The significance of sharing this journey is important because despite the possibilities that Web 2.0 (writing and participating web) digital technologies afford the development of new paradigms of learning, many online learning experiences have been claimed to be disappointing. It is likely that such experiences relate to the use of virtual learning environments as repositories for resources and information, as opposed to designing evidence-based, meaningful, appropriate and purposeful collaborative interaction through varying forms of online discussion. This paradigm shift towards evidence-based authentic online learning is at the core of this Handbook of Research for Online Discussions, the content of which has the potential, through online discussion, to stimulate cooperative, collaborative and pedagogic processes in learning (Markauskaite & Goodyear, 2017). Indeed, it has long been established that discussion as a learning tool can facilitate dynamic debate and the sharing of divergent positions (Brookfield, 1986). Discussion as an educational tool is reflective of social constructivism, a philosophical stance claimed by Vygotsky (1962) among others that knowledge is not didactically acquired; rather it is constructed through interaction, subjective interpretation in a social learning environment. Learning in this way has been considered to be a principally situated (Lave & Wenger, 1991) and context-bound endeavour (Eggen & Kauchak, 2015; Liu & Matthews, 2005; McInerney, 2013). If it is agreed that educational discussion is the conduit for learning, then online discussion has the potential for interactivity, between students and their peers, students and teachers using online resources in a way that might be different from face-to-face communication, yet equally effective.

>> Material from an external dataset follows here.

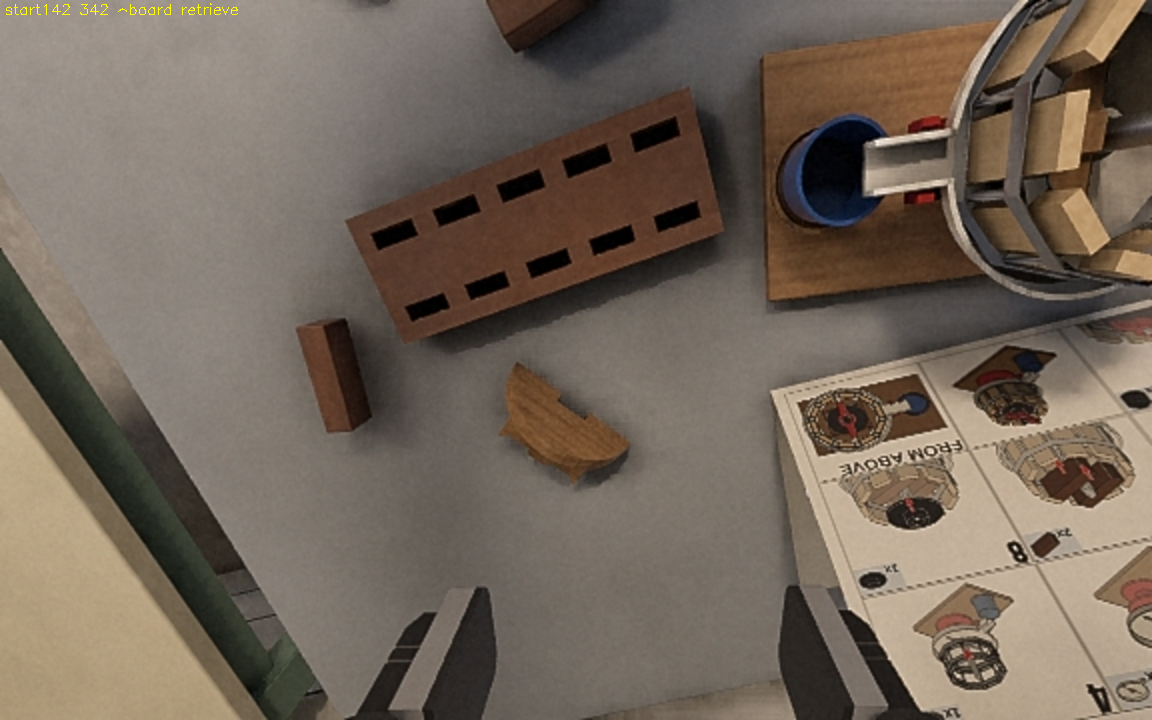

The context for this chapter is ‘networked-learning’ which is defined as “learning in which information communication technology (ICT) is used to promote connections: between one learner and other learners, between learners and tutors; between a learning community and its learning resources” (Goodyear, Banks, Hodgson, & McConnell, 2004, p. 1) as opposed to other forms of digitally-mediated learning that might not take the same pedagogical approach. Background information relating to the problems reported in the poorly evaluated first online iteration of AS1 will be examined. Next, in the form of a case-study, I share the development and evidence-based rationale behind three phases of a bespoke, pedagogically aligned networked-learning approach, designed to meet the learning outcomes of AS1 within which the online assessment was interwoven. As with any learning activity, it is not only the learning outcomes that are important. Of equal importance is the journey that each learner takes in developing their knowledge around the subject area: this will be considered and presented using the evidence-base to inform ways that stimulate a supported, collaborative and meaningful online learning and assessment experience.